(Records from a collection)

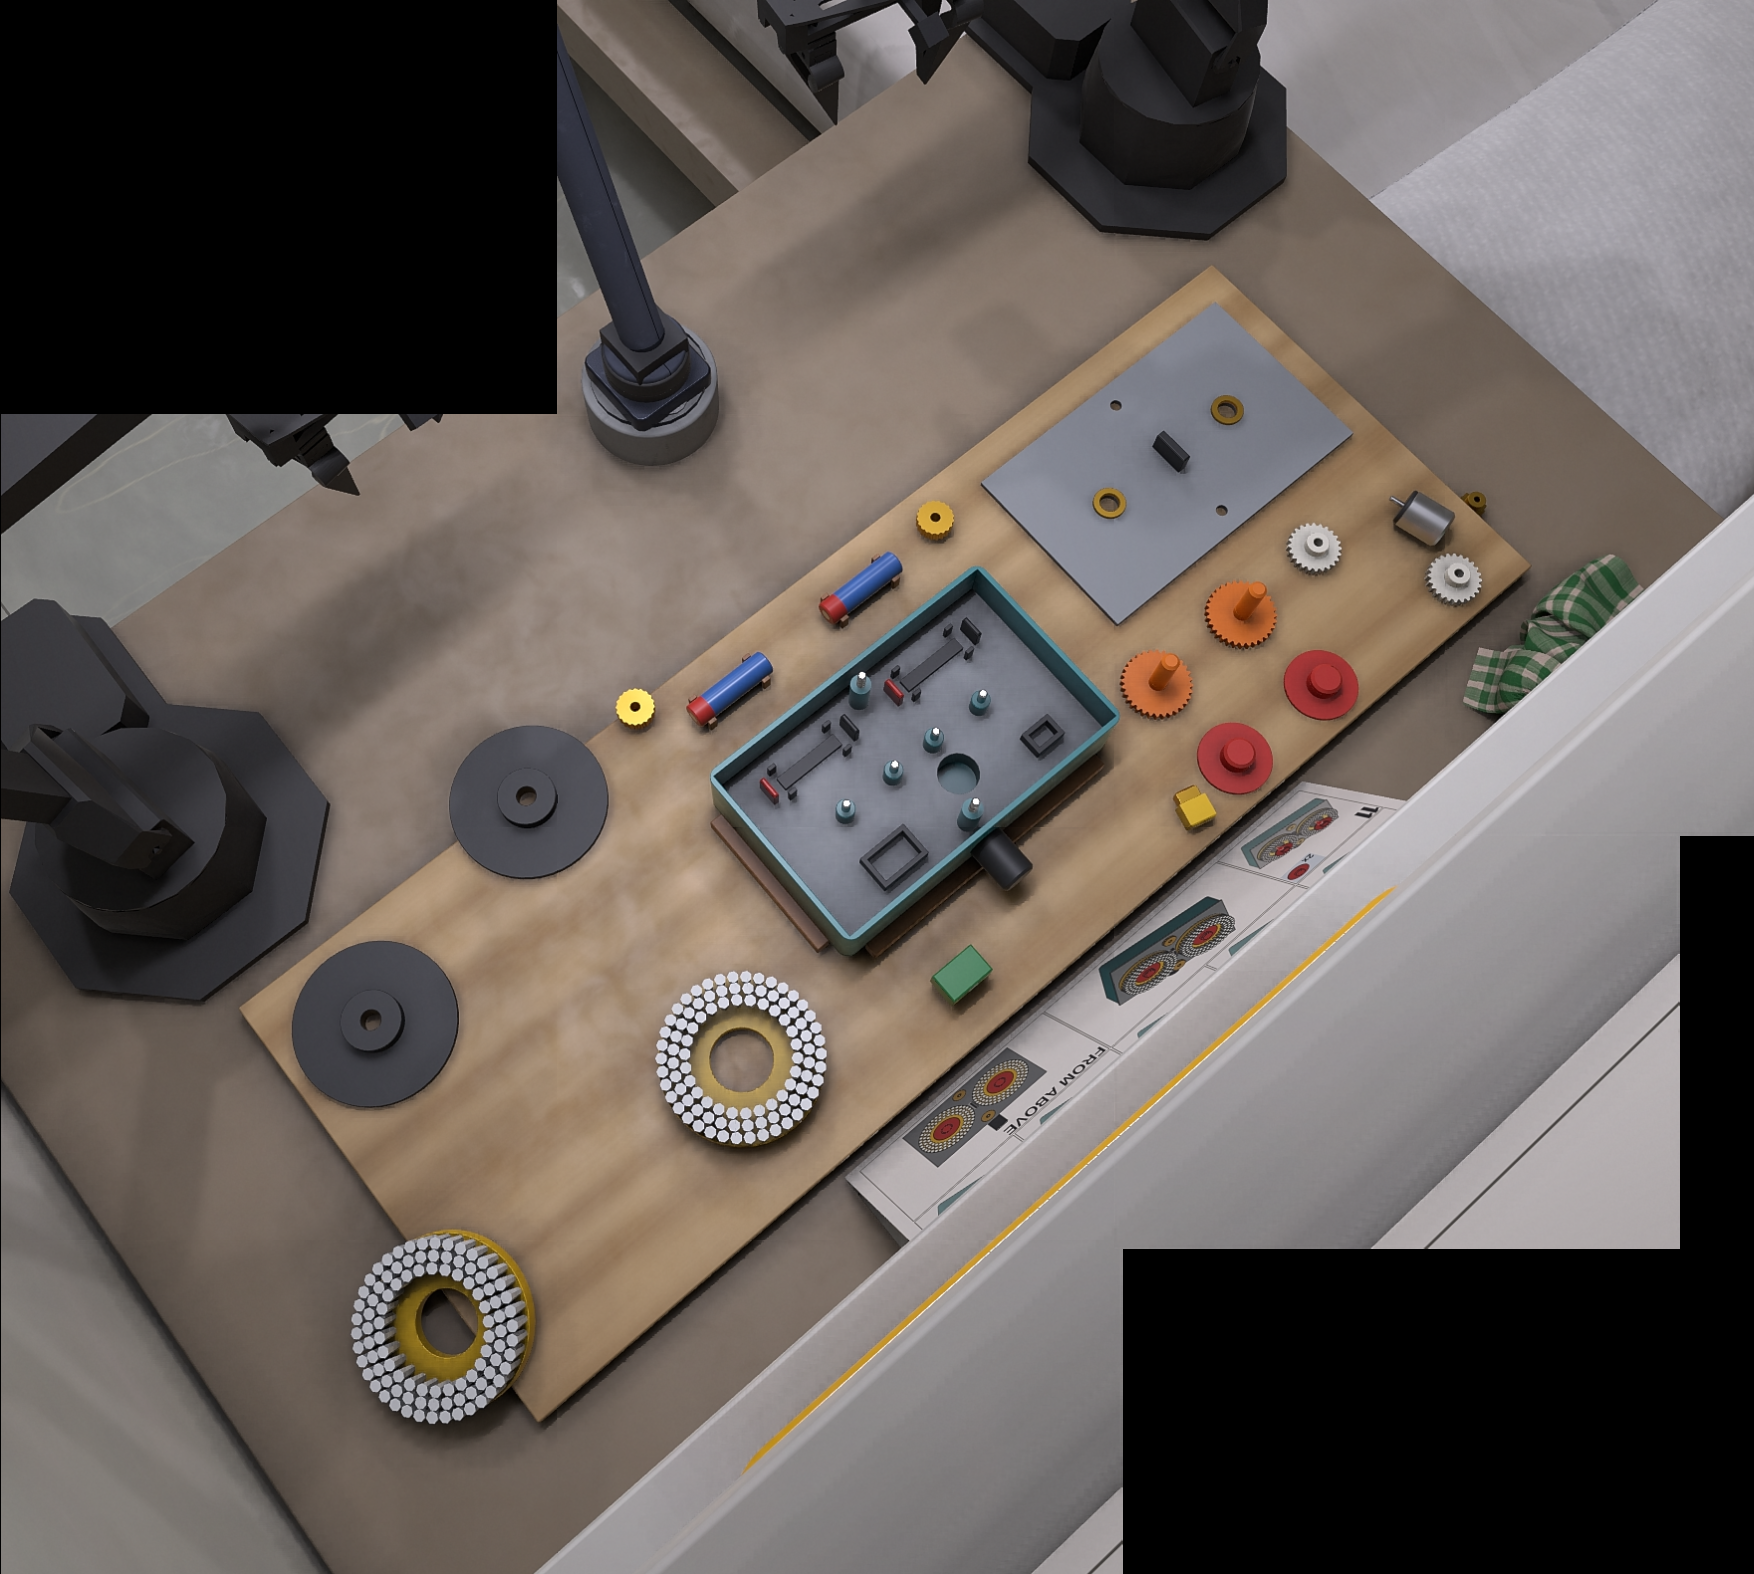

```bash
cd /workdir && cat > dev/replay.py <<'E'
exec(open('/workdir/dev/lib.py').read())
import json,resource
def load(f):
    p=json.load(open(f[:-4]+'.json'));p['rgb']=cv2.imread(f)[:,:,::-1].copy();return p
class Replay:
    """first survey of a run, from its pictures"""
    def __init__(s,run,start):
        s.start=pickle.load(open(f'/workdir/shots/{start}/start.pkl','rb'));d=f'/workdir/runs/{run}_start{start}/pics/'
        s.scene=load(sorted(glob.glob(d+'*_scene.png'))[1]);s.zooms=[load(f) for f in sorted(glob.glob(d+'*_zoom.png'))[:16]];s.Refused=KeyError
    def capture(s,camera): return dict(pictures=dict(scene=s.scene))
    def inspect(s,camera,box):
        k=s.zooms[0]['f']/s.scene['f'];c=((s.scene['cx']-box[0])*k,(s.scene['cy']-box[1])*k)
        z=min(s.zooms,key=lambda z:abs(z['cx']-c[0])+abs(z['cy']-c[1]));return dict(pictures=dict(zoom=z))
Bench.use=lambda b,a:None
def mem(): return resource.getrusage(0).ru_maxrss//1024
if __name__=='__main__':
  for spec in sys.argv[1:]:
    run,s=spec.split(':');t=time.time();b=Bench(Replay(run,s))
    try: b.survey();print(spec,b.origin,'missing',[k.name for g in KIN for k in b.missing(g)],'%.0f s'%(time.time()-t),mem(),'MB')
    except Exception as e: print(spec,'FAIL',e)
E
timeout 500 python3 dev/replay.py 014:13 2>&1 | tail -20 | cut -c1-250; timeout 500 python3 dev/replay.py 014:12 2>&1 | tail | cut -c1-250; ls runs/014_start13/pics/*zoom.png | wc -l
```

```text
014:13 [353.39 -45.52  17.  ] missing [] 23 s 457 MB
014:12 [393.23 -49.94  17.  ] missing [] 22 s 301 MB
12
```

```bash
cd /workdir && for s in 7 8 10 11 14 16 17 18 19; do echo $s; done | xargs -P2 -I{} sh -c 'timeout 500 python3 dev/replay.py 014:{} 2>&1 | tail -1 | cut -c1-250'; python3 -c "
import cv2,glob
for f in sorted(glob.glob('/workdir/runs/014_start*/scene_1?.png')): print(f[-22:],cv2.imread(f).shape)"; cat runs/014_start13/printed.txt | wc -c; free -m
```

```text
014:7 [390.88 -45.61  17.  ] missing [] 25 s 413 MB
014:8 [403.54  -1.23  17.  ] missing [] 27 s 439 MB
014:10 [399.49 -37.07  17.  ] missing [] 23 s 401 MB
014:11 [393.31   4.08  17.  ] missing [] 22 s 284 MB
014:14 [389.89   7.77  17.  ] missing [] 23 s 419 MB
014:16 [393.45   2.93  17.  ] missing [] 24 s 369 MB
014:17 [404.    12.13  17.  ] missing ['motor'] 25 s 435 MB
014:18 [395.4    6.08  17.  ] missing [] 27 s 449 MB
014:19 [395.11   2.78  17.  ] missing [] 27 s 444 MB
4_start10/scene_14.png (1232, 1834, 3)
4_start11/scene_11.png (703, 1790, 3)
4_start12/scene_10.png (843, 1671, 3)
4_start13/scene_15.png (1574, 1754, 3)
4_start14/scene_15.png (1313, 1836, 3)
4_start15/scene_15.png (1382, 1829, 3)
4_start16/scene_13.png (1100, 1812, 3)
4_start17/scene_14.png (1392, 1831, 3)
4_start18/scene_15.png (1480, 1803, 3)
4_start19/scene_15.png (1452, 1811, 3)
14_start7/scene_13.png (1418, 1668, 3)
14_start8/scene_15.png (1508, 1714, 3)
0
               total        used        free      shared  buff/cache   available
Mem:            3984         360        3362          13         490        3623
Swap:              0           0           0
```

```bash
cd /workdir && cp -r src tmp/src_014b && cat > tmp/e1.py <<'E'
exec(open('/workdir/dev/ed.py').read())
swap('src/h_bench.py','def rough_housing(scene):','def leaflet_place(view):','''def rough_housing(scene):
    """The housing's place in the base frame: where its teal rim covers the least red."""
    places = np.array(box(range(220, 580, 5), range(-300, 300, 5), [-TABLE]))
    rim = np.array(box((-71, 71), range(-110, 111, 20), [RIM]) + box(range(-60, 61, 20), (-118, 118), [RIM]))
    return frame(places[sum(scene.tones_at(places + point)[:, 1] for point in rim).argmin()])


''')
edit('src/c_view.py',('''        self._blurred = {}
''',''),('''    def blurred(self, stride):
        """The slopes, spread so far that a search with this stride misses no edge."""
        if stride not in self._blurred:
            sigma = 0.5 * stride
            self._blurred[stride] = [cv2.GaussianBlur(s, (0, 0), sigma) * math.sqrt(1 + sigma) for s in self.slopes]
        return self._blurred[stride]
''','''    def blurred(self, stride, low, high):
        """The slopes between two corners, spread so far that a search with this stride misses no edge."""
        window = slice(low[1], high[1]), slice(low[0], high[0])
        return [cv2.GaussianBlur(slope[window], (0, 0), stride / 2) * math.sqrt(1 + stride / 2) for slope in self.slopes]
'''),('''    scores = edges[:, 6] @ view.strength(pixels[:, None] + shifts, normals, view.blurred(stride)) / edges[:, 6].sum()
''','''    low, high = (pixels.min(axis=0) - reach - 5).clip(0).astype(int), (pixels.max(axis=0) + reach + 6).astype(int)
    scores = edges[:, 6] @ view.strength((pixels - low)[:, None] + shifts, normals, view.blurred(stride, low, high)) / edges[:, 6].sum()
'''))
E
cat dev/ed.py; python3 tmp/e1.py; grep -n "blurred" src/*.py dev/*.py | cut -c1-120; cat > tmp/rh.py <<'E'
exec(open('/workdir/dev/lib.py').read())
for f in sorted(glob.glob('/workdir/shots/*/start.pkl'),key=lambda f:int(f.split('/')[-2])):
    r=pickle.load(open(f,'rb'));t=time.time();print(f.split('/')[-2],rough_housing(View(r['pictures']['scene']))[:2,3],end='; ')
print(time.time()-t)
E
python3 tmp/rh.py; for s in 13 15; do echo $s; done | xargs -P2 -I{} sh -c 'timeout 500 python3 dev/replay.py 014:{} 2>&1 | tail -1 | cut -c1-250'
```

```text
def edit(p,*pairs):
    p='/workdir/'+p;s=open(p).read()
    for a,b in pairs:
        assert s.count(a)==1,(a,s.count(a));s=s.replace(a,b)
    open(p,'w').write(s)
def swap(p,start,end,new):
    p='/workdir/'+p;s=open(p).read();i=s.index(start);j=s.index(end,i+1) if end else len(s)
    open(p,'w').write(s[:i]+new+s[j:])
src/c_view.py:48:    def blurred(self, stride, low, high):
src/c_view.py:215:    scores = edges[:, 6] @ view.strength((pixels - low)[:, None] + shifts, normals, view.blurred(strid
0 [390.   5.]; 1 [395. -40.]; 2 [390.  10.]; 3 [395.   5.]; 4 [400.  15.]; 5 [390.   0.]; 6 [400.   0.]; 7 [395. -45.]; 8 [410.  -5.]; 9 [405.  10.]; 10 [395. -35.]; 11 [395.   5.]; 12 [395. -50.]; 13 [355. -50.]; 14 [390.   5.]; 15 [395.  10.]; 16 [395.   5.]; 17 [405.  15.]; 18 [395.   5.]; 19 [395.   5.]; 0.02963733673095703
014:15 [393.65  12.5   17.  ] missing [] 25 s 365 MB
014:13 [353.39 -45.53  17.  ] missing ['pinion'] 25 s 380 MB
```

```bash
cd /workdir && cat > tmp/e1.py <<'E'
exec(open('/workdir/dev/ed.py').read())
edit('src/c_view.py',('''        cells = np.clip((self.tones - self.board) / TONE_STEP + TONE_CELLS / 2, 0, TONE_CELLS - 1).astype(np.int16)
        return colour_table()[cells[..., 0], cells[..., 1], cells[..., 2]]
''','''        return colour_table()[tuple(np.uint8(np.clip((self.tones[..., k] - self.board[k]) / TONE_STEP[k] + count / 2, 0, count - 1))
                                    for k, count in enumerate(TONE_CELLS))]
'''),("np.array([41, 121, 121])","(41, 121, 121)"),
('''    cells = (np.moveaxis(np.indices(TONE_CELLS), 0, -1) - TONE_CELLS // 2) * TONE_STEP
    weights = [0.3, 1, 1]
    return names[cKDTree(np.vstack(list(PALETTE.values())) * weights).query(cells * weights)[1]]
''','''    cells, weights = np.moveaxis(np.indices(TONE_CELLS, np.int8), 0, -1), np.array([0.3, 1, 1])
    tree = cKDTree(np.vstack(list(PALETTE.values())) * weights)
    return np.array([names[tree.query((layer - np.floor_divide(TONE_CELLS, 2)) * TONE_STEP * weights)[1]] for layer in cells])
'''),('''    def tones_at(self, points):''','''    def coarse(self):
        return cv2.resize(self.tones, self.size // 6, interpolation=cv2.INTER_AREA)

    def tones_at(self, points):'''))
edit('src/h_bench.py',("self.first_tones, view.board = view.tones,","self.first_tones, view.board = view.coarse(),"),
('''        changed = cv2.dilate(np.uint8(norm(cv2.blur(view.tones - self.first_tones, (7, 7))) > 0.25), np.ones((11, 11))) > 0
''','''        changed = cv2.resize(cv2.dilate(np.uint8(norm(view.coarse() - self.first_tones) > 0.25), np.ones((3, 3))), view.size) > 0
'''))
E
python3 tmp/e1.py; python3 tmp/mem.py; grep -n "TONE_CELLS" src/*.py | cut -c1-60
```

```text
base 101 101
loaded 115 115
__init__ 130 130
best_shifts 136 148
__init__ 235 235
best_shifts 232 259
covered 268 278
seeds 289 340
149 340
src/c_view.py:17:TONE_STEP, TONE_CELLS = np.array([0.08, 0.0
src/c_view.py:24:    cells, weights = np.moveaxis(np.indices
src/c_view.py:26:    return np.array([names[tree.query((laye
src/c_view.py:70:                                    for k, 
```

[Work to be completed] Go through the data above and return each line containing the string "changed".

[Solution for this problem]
('''        changed = cv2.dilate(np.uint8(norm(cv2.blur(view.tones - self.first_tones, (7, 7))) > 0.25), np.ones((11, 11))) > 0
''','''        changed = cv2.resize(cv2.dilate(np.uint8(norm(view.coarse() - self.first_tones) > 0.25), np.ones((3, 3))), view.size) > 0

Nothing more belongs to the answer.